Teaching is an Art (not a Science), Teamwork and Guided Practice are the Keys
Buying a new tennis racket does not make you into a better player, nor new golf clubs into a better golfer. Malcolm Gladwell proffers it takes at least 10,000 hours of practice to reach expertise, Algebra 1 teachers will, maybe, receive two days in September. I asked a math guru about the new Algebra 1 curriculum, he shrugged, “It’s the skills of the teacher, not a curriculum.”
Bob Moses, the Civil Rights icon created the “Algebra Project ” and successfully taught the poorest and lowest achieving students Algebra.
The Gates Foundation funded “Balance the Equation,” a competition to select eleven organizations to create curriculum and methodologies to teach Algebra to diverse, low socioeconomic students.
Does NYC need another Algebra curriculum? Especially a curriculum imposed by Tweed.
Has anyone told Chancellor Banks the key to improving outcomes is improving instruction and improving instruction begins with teacher buy-in.
In the vast literature in the field of personal and organizational change, Rule # 1,
* Externally imposed change is perceived as punishment (“Your experience is irrelevant, your doing it wrong”), and Rule # 2,
Participation reduces resistance. (“Let’s work together to improve outcomes”)
A principal friend invited me to sit in on a teacher-initiated meeting in her school, teachers of Algebra 1 and the predecessor course. The teachers had scored the Algebra 1 Regents Exam, created an error matrix, the most common incorrect answers and were discussing changes to their lesson plans, why did students select the “wrong” answers and how can they improve their lessons.

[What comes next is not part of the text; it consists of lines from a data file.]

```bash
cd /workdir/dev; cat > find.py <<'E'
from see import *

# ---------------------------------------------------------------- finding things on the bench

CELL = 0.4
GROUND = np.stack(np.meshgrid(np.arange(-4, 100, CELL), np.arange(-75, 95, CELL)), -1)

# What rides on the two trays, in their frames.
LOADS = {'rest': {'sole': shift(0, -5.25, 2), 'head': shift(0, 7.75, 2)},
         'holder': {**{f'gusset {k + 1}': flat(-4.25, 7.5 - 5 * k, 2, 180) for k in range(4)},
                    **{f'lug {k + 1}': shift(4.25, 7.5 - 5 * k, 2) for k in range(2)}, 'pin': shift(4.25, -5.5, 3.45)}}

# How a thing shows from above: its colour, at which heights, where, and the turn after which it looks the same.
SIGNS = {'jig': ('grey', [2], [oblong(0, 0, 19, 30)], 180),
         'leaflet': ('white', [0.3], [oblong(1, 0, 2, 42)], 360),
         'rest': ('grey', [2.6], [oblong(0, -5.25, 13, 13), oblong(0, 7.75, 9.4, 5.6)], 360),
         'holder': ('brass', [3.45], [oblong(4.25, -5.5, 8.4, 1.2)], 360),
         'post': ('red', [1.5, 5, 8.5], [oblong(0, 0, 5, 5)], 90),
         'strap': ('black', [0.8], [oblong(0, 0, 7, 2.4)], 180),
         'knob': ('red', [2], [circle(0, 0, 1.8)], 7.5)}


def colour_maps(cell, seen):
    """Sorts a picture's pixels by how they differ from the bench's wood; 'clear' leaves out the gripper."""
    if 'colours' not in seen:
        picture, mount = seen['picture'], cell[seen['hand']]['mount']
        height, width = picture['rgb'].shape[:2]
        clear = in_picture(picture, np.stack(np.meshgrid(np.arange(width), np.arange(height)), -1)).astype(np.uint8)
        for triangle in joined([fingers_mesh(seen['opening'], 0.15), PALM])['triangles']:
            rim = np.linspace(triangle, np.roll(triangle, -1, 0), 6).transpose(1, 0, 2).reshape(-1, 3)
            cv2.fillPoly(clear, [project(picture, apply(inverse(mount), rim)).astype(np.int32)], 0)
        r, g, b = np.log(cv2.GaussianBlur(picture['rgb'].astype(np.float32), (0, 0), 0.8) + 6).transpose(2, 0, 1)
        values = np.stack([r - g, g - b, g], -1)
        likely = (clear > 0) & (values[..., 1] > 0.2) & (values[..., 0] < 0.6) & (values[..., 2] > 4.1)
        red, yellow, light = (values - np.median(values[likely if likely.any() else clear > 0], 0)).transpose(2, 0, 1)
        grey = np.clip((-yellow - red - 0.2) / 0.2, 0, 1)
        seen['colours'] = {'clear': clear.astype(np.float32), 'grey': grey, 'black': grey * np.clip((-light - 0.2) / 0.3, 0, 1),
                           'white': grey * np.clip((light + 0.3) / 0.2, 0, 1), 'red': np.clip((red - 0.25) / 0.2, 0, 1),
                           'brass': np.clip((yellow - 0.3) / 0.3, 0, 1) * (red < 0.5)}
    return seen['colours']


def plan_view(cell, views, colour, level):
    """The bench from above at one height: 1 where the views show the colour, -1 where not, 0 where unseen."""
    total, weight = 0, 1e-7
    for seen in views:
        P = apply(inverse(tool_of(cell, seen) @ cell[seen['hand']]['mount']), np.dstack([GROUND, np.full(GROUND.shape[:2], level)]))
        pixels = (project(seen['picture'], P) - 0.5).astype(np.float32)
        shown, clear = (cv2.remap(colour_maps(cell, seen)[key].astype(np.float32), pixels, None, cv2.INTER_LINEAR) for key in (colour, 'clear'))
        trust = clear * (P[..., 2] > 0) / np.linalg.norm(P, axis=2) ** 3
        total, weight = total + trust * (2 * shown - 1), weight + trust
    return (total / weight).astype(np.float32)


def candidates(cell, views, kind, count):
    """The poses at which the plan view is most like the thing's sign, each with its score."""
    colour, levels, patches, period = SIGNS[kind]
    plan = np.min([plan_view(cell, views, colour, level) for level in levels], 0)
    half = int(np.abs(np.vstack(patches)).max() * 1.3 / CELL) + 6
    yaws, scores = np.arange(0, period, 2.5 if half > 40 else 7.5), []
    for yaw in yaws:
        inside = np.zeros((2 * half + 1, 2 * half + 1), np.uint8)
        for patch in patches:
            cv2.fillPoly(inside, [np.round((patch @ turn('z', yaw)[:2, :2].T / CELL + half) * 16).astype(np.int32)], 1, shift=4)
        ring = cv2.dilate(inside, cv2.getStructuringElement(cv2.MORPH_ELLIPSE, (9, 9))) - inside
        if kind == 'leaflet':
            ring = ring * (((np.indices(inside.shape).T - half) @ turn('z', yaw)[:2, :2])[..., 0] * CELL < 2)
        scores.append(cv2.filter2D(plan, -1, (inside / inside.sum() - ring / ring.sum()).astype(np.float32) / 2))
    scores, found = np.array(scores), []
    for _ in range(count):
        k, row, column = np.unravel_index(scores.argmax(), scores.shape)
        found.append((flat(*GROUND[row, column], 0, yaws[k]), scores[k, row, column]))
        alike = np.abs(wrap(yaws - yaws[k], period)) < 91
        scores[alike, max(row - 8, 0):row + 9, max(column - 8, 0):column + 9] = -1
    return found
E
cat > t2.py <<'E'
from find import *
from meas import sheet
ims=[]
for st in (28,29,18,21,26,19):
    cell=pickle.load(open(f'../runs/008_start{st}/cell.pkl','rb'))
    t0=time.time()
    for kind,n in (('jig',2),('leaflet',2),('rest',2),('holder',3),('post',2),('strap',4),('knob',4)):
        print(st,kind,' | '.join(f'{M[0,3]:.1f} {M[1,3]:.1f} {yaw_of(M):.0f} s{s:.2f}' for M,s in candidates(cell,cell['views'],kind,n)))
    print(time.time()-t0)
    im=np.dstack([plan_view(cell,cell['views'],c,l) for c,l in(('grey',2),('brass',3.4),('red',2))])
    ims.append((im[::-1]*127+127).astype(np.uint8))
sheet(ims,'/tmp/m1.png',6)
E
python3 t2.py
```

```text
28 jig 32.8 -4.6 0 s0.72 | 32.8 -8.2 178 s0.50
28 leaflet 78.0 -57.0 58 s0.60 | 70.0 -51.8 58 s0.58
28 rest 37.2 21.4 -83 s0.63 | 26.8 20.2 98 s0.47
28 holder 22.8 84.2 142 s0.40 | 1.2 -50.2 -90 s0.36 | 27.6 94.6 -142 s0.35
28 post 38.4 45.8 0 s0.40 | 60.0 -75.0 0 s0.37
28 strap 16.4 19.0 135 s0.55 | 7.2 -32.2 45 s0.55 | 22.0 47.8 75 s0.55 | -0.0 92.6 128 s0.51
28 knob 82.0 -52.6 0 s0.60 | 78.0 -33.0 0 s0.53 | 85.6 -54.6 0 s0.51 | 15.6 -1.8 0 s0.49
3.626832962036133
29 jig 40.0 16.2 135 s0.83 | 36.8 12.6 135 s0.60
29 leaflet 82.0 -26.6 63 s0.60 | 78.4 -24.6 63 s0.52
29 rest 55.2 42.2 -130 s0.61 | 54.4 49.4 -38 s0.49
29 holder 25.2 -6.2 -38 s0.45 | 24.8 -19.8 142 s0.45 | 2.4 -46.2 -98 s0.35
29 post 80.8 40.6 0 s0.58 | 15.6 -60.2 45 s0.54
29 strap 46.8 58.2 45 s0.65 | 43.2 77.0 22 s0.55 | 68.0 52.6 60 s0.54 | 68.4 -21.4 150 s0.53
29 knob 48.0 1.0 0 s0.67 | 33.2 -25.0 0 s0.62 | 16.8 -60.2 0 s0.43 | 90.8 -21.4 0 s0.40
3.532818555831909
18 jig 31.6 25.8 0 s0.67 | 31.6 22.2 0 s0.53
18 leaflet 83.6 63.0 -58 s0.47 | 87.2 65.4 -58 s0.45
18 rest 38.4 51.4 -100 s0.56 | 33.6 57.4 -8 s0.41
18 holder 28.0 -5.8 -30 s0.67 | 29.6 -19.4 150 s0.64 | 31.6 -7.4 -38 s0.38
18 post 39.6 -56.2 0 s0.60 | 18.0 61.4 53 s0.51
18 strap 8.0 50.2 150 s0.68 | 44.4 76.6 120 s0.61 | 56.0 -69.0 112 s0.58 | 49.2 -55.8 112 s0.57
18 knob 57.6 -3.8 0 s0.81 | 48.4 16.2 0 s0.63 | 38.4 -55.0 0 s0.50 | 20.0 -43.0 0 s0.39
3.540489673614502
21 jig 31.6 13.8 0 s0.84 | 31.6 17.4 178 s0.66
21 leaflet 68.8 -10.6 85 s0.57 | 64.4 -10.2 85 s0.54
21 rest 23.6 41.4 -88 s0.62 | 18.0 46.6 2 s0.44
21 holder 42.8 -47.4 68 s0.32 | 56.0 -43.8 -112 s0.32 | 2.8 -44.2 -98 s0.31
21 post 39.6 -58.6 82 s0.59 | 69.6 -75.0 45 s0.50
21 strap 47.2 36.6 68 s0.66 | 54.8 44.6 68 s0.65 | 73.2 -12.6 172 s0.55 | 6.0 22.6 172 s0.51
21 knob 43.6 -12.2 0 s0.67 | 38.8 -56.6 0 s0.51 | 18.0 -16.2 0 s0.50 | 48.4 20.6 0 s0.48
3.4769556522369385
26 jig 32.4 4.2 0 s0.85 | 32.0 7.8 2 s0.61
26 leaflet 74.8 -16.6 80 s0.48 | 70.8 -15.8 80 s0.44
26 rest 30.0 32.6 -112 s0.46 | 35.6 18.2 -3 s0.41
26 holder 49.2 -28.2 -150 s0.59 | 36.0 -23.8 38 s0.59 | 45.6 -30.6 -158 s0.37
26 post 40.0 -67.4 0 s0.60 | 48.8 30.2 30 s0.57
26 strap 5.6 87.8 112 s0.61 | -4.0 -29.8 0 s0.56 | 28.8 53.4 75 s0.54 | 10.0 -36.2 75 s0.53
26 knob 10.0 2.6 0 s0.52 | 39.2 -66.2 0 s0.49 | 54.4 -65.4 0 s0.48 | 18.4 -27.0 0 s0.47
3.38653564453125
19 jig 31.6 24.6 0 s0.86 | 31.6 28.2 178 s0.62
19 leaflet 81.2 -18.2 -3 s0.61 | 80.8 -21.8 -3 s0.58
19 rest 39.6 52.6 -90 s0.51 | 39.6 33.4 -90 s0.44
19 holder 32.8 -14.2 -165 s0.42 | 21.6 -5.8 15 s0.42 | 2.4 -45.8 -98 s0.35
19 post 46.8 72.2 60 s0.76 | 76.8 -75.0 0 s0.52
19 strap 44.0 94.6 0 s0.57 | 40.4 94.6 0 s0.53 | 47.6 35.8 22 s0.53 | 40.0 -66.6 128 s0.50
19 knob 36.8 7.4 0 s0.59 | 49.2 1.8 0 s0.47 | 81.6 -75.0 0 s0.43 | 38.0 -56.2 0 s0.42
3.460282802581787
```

Usually referred to as “ownership of practice,” teacher driven, not Danielson driven instruction
Next school year all K-8 schools are mandated to use a phonics reading curriculum, most choose the Harcourt Brace curriculum, a major shift for teachers, the governor followed up, districts across the state will be required to use phonics-based curriculum. The Science of Reading gang won the battle! Students may be the losers.
Weren’t we taught to differentiate instruction, to use the instructional “tool” that suits the needs of the student?.
Teachers are not happy, professional development is largely absent, new materials slow to arrive, and, the cost: probably tens of millions, btw, is anyone checking whether “higher ups” purchased Harcourt Brace stock before the announcement, no one would do that …
Once again, the key to improving outcomes is instruction: how do we create collaborative schools, teachers sharing what works, schools sharing with other schools, school cultures willing to explore, to adapt and adopt.
Sprinkled across the city are shining stars, truly effective schools, glittering stars that are too few and the potentates in the eyries of power seem determined to be extinguish them.
Innovative school leaders are viewed as troublemakers, not team players. One of those troublemaker principals invited me into his school, an Afro-American student body, and suggested a few teachers, who welcomed me into their classrooms. An English classroom, the kids were reading Hamlet and Freud, in an AP European History class written on the board, “God is Dead,” asked students reactions, others to comment on the reactions, and continue by reading a passage from Nietzsche, the topic of the week, sadly in most schools leaders, with no choice but to swallow the remedy of the moment.
Challenging instruction engages and motivates students, and students who struggle need supports, tutoring is effective, not making Regents Exams voluntary.
In his new book, “A Nation at Thought: Restoring Wisdom in America’s Schools (2024).” David Steiner urges,
“Our collective disinclination to aim higher, far from adding to the demoralization of our education system, has solidified it. For the sake of America’s children and the future of our country, we need to imagine what aiming higher means – and then get back to work.”
Will American schools truly get away from the constant changing of curriculum? As you said, teacher buy-in is essential and the constant upheaval of materials without any teacher input is demoralizing for both students and teachers.